Friday, July 31, 2020

How do Jordanians view the efforts to bring the Sbarro bomber to justice? - by Arnold Roth

Our comment: From the outset let it be clear. While the focus here is a woman who confesses publicly and repeatedly to bombing a restaurant filled with children, and who faces the likelihood of a lifetime sentence if she is ever put on trial in Washington DC, the author of this op ed is concerned with what this says about the view the United States has of the Hashemite Kingdom of Jordan. The fugitive killer and what she did raises not a single word of criticism in what follows. There is a victim in this narrative according to the pundit who write this. That victim is Jordan. 

Arnold/Frimet Roth
.. 
This Ongoing War.. 
28 July '20.. 

It doesn't matter which Arab publication carried the article below. Or the identity or credentials of the person who wrote it. Or that person's religious, ideological or political alignment. 

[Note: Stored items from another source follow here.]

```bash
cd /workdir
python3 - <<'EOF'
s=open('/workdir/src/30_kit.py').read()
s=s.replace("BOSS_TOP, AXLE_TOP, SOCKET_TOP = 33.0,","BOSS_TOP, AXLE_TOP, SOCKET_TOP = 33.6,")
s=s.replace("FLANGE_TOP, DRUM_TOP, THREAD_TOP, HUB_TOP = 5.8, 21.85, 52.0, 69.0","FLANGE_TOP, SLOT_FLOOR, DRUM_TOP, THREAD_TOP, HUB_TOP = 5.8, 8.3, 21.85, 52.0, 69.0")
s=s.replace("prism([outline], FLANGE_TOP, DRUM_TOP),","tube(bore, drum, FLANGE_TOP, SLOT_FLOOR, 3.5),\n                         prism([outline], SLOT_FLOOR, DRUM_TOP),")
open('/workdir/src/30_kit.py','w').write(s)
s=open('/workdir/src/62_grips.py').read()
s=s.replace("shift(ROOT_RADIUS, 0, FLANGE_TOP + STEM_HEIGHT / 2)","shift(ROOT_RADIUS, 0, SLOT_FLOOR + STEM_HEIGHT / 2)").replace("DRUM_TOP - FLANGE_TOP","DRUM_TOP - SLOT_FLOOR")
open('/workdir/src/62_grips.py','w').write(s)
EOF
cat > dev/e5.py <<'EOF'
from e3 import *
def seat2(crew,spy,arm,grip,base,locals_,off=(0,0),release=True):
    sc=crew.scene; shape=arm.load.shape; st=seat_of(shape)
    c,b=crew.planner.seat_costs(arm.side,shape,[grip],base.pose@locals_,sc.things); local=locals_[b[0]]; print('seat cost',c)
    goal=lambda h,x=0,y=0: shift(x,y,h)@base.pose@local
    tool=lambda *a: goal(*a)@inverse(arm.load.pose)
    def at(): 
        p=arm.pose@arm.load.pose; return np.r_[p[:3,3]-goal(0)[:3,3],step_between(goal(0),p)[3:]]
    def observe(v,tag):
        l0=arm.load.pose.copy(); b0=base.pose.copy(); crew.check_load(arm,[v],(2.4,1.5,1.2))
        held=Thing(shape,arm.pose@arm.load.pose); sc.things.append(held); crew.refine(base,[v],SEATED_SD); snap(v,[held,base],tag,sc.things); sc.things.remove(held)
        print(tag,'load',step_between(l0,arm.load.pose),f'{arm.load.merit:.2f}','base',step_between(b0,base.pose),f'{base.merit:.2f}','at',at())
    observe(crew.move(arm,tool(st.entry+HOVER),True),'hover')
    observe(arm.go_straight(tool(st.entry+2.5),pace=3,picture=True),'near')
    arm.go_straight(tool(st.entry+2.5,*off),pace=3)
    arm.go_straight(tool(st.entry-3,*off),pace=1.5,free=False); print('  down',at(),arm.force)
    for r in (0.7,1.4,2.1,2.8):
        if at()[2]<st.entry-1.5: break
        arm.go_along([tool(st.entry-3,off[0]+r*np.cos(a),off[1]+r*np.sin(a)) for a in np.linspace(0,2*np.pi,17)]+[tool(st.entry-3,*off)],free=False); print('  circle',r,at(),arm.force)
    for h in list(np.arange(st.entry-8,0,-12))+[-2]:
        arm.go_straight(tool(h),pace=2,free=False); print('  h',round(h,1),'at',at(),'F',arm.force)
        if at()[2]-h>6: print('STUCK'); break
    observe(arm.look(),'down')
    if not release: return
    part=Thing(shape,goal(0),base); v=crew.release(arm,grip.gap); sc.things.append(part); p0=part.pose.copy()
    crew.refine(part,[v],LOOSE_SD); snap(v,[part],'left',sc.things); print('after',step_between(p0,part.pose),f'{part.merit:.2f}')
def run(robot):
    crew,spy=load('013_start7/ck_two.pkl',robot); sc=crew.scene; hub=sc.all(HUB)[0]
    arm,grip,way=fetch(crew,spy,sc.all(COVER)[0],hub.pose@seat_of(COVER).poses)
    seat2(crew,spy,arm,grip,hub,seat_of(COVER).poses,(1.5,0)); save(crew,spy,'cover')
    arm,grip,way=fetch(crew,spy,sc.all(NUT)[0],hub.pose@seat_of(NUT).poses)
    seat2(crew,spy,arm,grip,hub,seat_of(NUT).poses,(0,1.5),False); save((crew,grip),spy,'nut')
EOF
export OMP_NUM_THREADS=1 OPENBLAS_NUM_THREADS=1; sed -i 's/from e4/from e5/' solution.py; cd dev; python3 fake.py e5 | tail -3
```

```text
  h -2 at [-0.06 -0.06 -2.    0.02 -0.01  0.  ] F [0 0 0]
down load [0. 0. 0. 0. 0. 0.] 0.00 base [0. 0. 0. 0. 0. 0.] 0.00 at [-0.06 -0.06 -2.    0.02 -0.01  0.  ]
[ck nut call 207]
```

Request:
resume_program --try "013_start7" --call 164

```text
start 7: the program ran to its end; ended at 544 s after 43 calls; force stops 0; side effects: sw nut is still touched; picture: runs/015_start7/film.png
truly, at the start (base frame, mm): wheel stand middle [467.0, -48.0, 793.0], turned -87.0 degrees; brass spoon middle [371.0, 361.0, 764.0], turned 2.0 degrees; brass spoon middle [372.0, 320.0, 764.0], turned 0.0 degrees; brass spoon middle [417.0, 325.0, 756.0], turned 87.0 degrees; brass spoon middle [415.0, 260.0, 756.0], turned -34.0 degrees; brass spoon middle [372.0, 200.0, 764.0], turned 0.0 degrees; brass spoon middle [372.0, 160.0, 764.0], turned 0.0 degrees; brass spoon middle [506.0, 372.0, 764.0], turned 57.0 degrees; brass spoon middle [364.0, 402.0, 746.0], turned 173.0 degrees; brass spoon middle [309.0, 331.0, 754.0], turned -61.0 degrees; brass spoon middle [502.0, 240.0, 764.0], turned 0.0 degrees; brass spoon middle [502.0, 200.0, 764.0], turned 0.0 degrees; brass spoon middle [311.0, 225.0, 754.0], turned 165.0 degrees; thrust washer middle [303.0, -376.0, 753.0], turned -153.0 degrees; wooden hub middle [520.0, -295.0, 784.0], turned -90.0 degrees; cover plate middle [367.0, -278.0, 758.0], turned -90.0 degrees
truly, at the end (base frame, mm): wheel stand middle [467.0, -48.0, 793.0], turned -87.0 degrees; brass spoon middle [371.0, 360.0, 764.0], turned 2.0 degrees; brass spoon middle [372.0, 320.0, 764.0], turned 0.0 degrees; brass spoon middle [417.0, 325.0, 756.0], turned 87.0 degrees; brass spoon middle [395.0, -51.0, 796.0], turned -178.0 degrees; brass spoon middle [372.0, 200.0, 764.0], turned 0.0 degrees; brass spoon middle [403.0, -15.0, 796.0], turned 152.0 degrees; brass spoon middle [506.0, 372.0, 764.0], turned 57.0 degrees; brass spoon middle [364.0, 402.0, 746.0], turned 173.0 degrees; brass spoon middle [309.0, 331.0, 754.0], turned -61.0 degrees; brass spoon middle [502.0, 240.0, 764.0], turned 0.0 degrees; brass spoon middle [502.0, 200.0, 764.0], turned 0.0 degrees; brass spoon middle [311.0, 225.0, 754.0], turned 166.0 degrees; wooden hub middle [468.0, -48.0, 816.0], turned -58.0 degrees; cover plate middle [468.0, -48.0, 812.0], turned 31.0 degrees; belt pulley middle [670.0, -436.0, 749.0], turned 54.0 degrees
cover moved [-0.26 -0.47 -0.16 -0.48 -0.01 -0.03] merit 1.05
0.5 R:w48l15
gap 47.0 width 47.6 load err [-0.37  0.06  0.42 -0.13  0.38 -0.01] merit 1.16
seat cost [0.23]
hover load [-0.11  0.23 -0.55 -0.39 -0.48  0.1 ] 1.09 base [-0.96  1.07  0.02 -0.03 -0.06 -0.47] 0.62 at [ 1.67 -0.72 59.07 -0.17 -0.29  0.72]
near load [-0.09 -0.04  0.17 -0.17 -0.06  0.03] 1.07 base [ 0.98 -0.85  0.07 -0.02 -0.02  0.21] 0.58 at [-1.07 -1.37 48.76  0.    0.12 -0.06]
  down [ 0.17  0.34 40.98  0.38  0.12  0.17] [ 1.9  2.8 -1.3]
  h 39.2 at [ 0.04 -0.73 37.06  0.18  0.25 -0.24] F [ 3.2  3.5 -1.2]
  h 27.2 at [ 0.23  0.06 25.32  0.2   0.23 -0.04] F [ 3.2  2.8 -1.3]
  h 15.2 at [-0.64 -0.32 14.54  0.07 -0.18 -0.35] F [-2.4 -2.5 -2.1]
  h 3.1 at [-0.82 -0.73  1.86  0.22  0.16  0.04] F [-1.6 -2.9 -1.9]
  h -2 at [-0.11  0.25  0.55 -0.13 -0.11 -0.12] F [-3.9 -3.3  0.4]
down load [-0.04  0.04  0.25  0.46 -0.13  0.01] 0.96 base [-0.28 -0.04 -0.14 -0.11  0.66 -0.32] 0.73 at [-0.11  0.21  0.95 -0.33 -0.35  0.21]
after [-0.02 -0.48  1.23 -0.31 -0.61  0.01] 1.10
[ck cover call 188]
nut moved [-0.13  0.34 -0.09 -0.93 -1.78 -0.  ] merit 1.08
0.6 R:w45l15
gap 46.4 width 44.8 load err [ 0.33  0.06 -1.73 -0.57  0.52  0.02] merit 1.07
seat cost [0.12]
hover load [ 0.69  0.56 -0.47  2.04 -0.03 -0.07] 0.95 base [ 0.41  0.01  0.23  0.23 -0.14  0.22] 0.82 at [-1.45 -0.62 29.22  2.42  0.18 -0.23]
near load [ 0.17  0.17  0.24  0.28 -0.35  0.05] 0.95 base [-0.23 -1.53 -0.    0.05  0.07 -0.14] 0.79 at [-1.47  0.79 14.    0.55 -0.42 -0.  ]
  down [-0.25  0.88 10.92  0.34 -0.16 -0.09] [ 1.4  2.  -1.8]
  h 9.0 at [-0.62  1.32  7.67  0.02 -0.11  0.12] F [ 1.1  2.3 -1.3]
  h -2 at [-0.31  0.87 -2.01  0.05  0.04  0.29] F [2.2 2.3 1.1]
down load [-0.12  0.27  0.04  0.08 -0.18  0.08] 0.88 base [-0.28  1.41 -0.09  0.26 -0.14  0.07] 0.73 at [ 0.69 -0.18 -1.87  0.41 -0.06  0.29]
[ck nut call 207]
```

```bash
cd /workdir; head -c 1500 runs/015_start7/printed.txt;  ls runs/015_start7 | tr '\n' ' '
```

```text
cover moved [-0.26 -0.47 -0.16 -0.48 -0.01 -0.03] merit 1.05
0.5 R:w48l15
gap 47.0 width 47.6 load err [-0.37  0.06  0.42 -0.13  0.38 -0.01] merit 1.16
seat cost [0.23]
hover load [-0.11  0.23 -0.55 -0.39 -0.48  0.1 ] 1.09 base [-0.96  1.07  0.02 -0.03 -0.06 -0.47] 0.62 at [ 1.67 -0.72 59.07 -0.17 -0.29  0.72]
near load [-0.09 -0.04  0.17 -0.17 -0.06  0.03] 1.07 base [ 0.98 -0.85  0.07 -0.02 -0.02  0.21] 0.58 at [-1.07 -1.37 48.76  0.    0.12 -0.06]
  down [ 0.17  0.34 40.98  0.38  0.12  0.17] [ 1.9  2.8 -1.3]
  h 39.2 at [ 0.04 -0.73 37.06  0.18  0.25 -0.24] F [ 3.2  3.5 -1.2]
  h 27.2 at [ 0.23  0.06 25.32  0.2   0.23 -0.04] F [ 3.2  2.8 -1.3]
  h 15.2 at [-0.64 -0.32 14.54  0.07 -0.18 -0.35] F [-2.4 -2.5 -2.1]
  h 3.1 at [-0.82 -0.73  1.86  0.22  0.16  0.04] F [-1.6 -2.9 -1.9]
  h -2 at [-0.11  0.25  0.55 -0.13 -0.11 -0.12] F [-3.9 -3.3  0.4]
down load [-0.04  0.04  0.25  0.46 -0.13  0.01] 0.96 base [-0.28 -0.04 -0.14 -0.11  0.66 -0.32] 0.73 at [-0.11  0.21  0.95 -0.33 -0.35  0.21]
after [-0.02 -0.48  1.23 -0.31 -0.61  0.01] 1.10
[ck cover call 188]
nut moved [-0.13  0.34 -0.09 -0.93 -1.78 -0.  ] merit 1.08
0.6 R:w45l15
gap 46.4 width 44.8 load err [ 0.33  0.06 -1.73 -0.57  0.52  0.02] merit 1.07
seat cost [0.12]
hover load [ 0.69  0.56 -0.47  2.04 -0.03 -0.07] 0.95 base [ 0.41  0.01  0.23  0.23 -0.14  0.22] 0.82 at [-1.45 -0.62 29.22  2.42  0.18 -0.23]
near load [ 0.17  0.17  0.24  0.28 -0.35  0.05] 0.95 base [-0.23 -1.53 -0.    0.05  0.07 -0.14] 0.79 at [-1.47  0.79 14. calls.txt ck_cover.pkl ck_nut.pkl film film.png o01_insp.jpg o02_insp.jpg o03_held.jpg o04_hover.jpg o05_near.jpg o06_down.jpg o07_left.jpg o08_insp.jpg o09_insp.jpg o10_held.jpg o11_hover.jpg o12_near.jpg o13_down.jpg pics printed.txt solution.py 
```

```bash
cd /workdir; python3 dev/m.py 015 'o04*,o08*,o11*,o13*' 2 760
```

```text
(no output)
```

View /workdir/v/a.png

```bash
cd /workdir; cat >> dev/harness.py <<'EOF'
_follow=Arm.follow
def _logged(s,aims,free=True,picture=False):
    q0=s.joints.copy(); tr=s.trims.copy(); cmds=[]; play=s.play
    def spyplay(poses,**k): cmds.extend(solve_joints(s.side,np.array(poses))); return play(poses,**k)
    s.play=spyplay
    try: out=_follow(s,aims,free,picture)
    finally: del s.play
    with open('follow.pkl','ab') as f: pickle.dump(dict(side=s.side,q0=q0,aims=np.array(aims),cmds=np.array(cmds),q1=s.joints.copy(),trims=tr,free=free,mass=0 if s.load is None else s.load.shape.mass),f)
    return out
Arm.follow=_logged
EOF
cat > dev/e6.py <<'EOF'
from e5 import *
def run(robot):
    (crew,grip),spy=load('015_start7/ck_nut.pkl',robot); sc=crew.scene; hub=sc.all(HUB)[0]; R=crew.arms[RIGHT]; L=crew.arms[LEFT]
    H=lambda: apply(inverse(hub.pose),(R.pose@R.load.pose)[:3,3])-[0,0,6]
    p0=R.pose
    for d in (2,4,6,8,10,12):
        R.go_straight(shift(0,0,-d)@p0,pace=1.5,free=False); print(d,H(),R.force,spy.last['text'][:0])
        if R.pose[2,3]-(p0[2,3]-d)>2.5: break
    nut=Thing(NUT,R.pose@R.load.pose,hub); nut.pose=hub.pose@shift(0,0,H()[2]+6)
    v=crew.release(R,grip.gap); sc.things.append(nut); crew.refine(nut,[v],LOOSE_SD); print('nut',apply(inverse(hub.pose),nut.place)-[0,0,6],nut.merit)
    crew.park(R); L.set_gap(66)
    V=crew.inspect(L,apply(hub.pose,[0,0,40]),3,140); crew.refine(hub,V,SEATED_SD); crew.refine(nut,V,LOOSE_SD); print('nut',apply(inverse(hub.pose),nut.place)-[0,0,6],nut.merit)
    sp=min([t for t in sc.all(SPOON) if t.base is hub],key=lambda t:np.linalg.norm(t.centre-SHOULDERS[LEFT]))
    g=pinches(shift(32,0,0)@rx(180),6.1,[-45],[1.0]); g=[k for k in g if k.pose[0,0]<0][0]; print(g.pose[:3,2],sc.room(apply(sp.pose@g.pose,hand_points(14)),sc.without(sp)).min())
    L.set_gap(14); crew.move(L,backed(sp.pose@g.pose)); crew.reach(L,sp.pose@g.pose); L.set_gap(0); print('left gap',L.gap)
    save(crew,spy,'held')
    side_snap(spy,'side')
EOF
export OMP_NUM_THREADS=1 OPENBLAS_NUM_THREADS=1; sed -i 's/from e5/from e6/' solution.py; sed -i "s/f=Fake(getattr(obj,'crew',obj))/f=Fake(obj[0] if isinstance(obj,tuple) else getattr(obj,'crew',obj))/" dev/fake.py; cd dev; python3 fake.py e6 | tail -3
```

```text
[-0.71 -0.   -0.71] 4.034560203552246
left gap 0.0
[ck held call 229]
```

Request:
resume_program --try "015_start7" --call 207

Those are among the lesser aspects that ought to be on people's minds as they consider its contents. 

We have read tens of such articles emanating mostly from Jordan but also from other parts of the Arab world since May 2020. (Some of them are here: "14-May-20: In Jordan, they stand with confessed bomber Tamimi. And they're worried...") 

That's when the Arab world awoke to the reality that the US government has Jordan-centric sanctions on its mind and is serious about them. (See "05-May-20: From Congress, concern about how Jordanians deal with the fugitive terrorist in their midst") 

Some years ago, we started scanning online Arabic-language news media daily with the help of online translation tools like Bing and Google Translate. In all that time, we have not uncovered even a single published article dealing with the cold-blooded 2001 bombing of a Jerusalem pizzeria because of the children inside that criticizes the bomber. And if we're wrong and such articles exist, please send us a link or a copy. Trust us, we will be glad to give it all the prominence it deserves.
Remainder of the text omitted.